Single by Old Dominion

from the album Happy Endings
- Released: March 10, 2017
- Genre: Country
- Length: 2:58
- Label: RCA Nashville
- Songwriters: Matthew Ramsey; Trevor Rosen; Brad Tursi; Jesse Frasure;
- Producer: Shane McAnally

Old Dominion singles chronology
| "Song for Another Time" (2016) | "No Such Thing as a Broken Heart" (2017) | "Written in the Sand" (2017) |

= No Such Thing as a Broken Heart =

"No Such Thing as a Broken Heart" is a song recorded by American country music band Old Dominion. It was released for sale on March 10, 2017, and to radio on March 20, 2017, as the first single from their 2017 album Happy Endings. The song became the group's third number one hit on the US Billboard Country Airplay chart. It also peaked at numbers 4 and 46 on the US Billboard Hot Country Songs and Hot 100 charts respectively. It garnered similar chart success in Canada, reaching number 2 on the Canada Country chart and number 79 on the Canadian Hot 100 chart. The song was certified platinum by the Recording Industry Association of America (RIAA), and has sold 247,000 copies in the United States as of September 2017. The song also received a Platinum certification from Music Canada, denoting sales of over 80,000 units in that country.

== Background ==
Group members Matthew Ramsey, Trevor Rosen, and Brad Tursi wrote the song with RCA's Jesse Frasure, and Shane McAnally produced it. The song is described by Nash Country Daily as being "about facing the world head-on and not letting life get you down." Its lyrics contains a reference to John Mellencamp's 1982 single "Jack & Diane" – the song opens with line "I wonder if Jack and Diane ever made it".

== Music video ==
The music video was directed by Steve Condon and premiered on CMT, GAC, and Vevo in May 2017. In the video, the band are portrayed as video game heroes as they rise up the country music ladder. Along the way, they score points for good deeds, flee from rabid fans, and drop a nod to Nintendo game Duck Hunt. In each game Ramsey sings into a microphone.
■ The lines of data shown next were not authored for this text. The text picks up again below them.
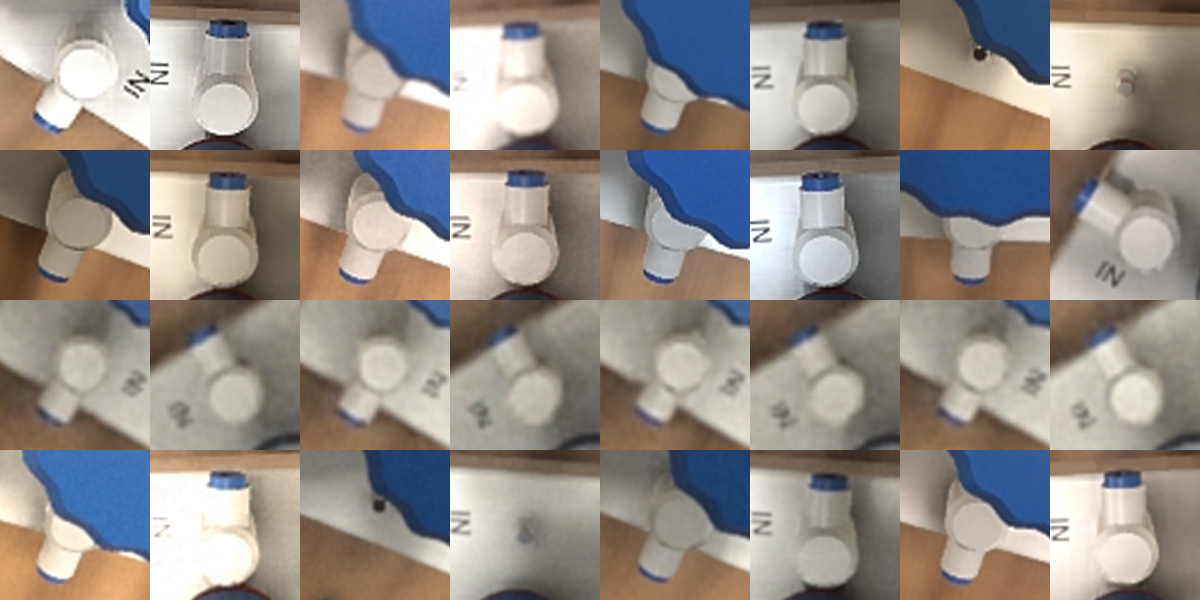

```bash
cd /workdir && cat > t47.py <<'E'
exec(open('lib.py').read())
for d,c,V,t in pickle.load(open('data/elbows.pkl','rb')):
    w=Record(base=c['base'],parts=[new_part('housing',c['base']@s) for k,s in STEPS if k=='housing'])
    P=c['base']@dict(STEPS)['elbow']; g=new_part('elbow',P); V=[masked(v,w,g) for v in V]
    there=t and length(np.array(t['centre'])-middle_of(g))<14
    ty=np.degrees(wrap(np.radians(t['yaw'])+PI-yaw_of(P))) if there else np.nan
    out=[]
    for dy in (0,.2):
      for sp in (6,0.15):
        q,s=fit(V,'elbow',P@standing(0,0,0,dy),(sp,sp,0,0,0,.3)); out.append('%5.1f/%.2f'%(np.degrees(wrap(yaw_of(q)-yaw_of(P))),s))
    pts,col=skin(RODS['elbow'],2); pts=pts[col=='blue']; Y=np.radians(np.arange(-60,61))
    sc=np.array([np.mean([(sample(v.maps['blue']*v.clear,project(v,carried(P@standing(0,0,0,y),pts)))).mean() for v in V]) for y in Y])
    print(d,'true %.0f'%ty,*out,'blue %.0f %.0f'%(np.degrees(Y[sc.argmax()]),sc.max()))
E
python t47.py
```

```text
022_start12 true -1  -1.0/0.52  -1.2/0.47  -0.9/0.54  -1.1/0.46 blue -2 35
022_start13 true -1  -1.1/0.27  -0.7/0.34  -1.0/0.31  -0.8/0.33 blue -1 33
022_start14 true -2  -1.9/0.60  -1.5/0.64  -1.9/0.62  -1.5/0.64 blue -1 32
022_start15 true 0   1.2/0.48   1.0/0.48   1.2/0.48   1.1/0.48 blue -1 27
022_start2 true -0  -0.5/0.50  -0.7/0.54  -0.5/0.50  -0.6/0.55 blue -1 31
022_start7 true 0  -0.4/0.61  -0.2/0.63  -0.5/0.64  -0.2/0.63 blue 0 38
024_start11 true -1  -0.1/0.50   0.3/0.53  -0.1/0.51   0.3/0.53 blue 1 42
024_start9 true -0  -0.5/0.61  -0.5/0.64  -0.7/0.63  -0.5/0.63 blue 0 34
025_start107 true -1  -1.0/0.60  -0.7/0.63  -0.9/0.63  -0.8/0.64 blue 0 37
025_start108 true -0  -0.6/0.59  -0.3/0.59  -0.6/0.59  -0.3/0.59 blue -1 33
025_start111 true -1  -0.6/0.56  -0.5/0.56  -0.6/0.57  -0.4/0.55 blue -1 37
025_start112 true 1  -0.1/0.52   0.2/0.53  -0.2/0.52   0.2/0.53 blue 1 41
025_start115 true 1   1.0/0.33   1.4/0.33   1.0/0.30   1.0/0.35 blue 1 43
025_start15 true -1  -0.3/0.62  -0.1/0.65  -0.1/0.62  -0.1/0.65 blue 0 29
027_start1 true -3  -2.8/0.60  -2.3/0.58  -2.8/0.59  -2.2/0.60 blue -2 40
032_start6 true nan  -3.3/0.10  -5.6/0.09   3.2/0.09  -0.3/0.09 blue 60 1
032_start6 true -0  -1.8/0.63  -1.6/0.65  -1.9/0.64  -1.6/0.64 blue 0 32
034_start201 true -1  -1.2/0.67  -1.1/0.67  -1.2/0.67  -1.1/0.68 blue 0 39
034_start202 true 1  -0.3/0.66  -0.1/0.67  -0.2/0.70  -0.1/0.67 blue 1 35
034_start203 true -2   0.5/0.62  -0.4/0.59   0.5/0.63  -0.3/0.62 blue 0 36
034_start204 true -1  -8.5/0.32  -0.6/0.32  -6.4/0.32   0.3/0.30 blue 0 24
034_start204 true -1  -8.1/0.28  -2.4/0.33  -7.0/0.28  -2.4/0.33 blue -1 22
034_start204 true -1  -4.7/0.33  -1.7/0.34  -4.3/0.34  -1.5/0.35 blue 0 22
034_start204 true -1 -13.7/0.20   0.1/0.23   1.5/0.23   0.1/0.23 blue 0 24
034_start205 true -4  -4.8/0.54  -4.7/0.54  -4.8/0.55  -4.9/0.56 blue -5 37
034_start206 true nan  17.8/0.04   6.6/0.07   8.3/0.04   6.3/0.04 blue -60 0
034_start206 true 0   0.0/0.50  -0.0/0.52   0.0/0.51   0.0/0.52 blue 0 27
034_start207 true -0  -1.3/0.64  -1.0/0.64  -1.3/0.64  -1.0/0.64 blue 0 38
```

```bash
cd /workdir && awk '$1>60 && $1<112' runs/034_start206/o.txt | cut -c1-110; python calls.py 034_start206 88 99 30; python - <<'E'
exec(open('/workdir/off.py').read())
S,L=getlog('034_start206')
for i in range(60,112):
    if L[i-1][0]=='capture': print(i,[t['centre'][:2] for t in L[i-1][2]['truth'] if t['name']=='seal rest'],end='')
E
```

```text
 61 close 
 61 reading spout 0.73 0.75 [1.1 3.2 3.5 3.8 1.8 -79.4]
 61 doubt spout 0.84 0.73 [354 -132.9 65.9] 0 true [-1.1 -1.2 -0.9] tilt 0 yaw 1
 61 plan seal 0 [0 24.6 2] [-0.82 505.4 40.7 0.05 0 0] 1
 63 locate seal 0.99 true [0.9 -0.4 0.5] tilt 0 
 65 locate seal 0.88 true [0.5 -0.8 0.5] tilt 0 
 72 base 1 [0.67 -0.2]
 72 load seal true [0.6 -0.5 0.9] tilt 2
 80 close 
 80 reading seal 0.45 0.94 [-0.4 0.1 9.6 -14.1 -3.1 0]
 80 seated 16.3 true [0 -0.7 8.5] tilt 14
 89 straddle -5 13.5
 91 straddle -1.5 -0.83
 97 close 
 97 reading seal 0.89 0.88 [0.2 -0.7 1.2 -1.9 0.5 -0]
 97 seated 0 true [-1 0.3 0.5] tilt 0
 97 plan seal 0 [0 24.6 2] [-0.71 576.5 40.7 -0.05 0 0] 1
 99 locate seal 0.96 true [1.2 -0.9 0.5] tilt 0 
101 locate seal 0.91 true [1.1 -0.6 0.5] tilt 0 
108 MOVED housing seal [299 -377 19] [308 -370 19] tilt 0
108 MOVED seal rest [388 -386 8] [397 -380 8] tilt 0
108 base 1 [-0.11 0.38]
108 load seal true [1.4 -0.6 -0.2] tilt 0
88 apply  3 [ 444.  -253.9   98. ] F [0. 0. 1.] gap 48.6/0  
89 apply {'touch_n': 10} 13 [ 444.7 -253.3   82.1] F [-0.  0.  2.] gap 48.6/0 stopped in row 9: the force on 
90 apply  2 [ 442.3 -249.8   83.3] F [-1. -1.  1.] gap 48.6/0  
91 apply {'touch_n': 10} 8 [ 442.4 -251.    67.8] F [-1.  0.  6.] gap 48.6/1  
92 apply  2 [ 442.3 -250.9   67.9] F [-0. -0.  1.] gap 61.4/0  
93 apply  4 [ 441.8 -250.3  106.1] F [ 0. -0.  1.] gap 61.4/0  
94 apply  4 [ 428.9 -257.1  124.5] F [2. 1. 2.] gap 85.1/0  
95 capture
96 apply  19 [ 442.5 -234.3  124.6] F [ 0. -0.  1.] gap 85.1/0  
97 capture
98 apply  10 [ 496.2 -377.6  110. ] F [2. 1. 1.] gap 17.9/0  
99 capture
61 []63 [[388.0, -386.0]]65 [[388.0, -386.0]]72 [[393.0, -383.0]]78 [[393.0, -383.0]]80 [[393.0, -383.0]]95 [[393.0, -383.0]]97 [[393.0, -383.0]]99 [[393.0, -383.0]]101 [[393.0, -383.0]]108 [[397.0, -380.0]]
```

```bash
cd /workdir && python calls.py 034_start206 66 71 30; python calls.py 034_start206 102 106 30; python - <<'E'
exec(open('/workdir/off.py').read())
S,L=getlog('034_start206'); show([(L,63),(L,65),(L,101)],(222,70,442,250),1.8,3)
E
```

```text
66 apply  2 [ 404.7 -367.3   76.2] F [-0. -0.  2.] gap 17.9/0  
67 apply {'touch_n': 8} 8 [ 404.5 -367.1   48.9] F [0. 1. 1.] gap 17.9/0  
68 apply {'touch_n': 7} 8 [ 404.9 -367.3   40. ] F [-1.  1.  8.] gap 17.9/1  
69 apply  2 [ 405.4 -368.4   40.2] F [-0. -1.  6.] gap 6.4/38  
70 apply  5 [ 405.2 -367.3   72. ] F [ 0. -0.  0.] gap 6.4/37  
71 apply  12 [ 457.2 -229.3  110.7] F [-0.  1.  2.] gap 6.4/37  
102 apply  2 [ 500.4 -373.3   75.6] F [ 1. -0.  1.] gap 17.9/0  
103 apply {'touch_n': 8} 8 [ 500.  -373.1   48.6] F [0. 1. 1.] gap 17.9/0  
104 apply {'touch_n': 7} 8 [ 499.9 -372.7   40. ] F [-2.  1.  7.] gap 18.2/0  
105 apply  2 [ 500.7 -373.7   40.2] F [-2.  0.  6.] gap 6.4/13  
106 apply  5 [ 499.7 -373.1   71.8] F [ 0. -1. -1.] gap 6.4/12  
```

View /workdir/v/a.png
== Commercial performance ==
"No Such Thing as a Broken Heart" was first released for sale on March 10, 2017, and sold 15,000 copies in its first week of release. It debuted at number 31 on Country Airplay for chart dated March 25, 2017, and entered the Hot Country Songs chart at number 26 the following week. On the week of June 17, 2017, the song debuted at number 90 on the Hot 100, peaked at number 46 the week of September 16, and stayed on the chart for nineteen weeks. It has sold 247,000 copies in the US as of September 2017. It was certified Platinum on August 22, 2018.

In Canada, the song debuted at number 89 on the Canadian Hot 100 chart dated June 24, 2017, peaked at number 79 the week of August 19, and remained on the chart for fourteen weeks. It garnered Platinum certification from Music Canada on January 31, 2018.

==Live performances ==
On May 9, 2017, the band performed the song at the Grand Ole Opry.

The group also performed the song at the 2017 Academy of Country Music Awards.

== Charts and certifications ==

=== Weekly charts ===

| Chart (2017) | Peak position |
|---|---|
| Canada Hot 100 (Billboard) | 79 |
| Canada Country (Billboard) | 2 |
| US Billboard Hot 100 | 46 |
| US Country Airplay (Billboard) | 1 |
| US Hot Country Songs (Billboard) | 4 |

=== Year-end charts ===

| Chart (2017) | Position |
|---|---|
| Canada Country (Billboard) | 2 |
| US Country Airplay (Billboard) | 8 |
| US Hot Country Songs (Billboard) | 17 |
| US Radio Songs (Billboard) | 66 |

=== Certifications ===

| Region | Certification | Certified units/sales |
| Canada (Music Canada) | Platinum | 80,000^{‡} |
| United States (RIAA) | 2× Platinum | 2,000,000^{‡} / 247,000 |
^{‡} Sales+streaming figures based on certification alone.